The report authors expressed concern that in the UK, far-right movements will “exploit the economic turmoil that is being caused by the pandemic” which is only bolstered by the belief that the Government is not working for the people. 

Far-right political parties are also seeing growing support in Sweden and Italy. In the former, the anti-immigrant Swedish Democrats are polling at 21% while in Italy the far-right Brothers of Italy are at 12% in the polls – doubling their popularity since the 2018 election.

This may be explained by the collapse in support for the populist Five Star Movement who are now polling at 12% despite getting 28% of the vote in the election.

There was some good news though.

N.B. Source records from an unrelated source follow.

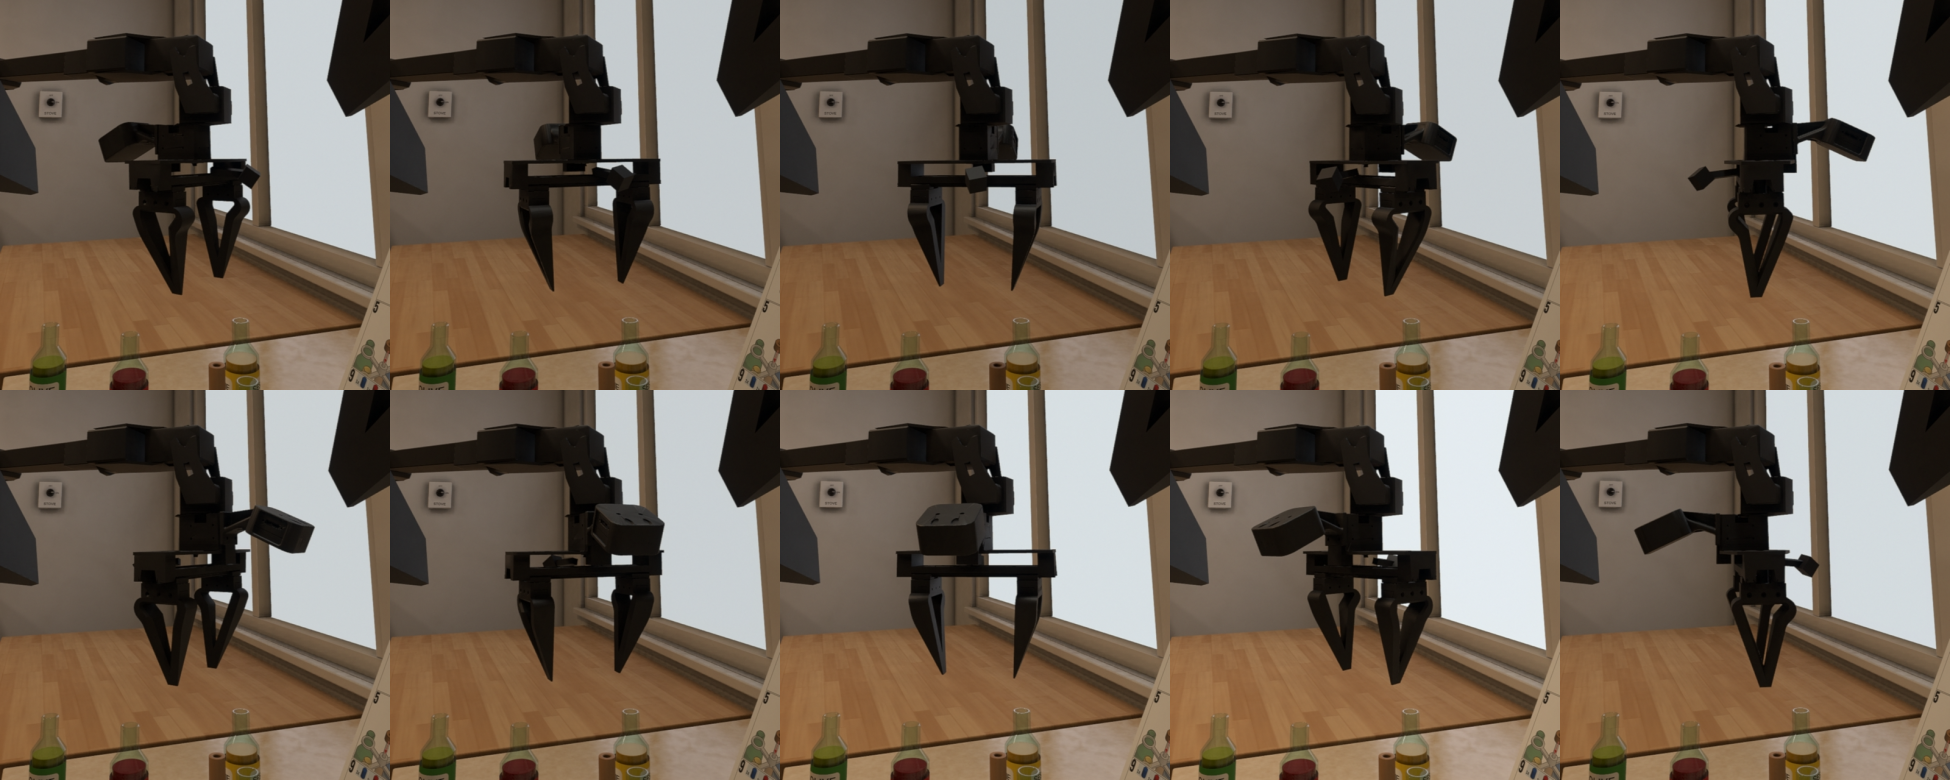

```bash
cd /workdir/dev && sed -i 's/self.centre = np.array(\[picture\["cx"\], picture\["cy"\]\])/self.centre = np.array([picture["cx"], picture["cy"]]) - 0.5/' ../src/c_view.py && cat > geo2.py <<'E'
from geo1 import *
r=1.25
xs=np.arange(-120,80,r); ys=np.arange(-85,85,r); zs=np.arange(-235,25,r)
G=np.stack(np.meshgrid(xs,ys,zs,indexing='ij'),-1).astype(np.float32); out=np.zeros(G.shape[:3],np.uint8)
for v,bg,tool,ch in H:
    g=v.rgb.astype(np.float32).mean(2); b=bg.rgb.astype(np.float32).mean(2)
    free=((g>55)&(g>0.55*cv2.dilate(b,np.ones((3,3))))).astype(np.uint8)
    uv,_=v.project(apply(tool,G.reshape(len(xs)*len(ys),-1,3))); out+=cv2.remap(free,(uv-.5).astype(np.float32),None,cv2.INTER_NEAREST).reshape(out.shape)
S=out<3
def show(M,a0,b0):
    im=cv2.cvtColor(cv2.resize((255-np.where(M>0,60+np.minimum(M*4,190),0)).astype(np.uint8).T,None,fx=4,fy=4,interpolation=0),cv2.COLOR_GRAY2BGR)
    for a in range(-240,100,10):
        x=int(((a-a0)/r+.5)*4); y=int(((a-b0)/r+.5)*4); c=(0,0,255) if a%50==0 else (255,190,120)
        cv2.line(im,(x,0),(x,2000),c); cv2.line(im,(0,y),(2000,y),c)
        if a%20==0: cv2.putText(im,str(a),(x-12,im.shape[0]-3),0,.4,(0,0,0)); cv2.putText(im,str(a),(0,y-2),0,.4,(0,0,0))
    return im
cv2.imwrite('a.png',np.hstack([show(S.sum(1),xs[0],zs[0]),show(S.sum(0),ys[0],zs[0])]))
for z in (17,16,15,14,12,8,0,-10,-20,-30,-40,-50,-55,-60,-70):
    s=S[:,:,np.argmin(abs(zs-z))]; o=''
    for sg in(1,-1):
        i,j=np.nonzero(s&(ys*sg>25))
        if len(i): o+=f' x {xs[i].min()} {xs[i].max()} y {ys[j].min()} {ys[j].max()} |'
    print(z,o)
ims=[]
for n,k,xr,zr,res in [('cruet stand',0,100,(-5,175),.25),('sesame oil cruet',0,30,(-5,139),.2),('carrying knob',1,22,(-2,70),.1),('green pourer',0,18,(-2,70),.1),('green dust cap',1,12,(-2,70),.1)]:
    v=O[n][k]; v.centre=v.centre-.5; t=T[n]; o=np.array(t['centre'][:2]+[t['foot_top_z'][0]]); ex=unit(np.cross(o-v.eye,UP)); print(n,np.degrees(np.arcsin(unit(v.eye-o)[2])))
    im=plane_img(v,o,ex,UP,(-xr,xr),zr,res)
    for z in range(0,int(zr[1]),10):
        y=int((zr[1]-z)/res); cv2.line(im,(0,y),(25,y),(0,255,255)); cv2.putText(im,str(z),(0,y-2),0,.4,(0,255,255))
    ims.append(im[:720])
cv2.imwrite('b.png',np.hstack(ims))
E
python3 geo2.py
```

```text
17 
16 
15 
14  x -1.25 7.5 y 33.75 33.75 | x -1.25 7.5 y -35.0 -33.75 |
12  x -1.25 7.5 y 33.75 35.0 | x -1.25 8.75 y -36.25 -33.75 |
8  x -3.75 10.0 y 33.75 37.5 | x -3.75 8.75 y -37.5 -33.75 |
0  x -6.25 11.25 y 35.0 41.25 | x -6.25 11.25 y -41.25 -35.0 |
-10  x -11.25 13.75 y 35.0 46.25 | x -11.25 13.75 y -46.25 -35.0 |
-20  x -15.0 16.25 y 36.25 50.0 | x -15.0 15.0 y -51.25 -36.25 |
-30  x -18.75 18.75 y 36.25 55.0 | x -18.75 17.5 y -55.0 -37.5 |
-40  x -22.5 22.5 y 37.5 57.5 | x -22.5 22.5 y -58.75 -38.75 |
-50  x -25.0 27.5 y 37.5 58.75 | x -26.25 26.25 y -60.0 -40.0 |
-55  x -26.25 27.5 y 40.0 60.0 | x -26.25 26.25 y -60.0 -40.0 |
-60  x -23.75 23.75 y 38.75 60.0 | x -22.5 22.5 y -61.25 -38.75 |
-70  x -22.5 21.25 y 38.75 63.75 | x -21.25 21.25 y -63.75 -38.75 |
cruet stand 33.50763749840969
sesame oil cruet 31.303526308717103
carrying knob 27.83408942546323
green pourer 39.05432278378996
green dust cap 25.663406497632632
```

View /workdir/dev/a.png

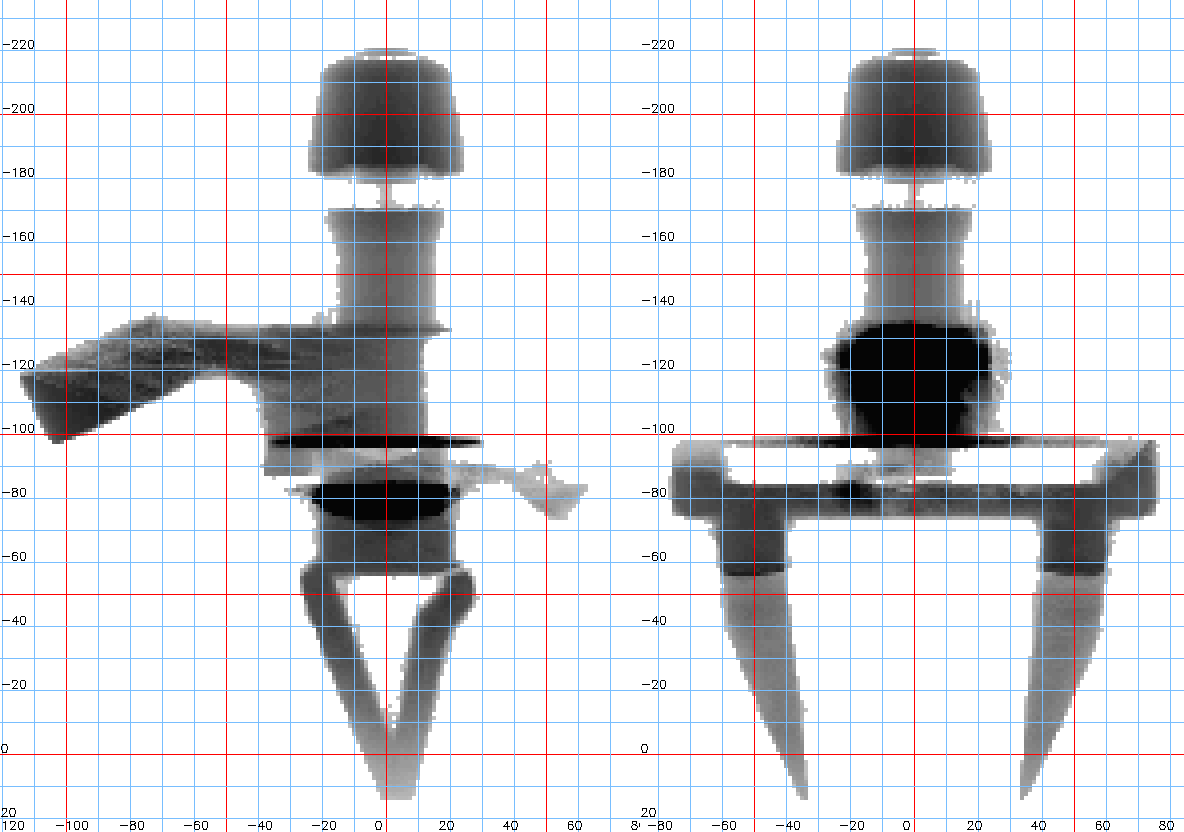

Poland’s far-right Law And Justice Party, which in the past year has thrived on homophobic rhetoric and recently tightened the country’s ban on abortion, has seen a collapse in support – polling at 18.4% compared to its 32% vote in the 2019 election. 

Across the border in Slovakia, the sentencing of far-right leader Marian Kotleba “for handing out checks to the amount of 1488 Euros on the anniversary of Slovak’s wartime state establishment” and conviction for the “illegal use of neo-Nazi symbols” could be “a significant blow to the party and its supporters.” Kotleba’s LSNS party won 8% of the vote in the 2020 elections. He is appealing the court’s decision.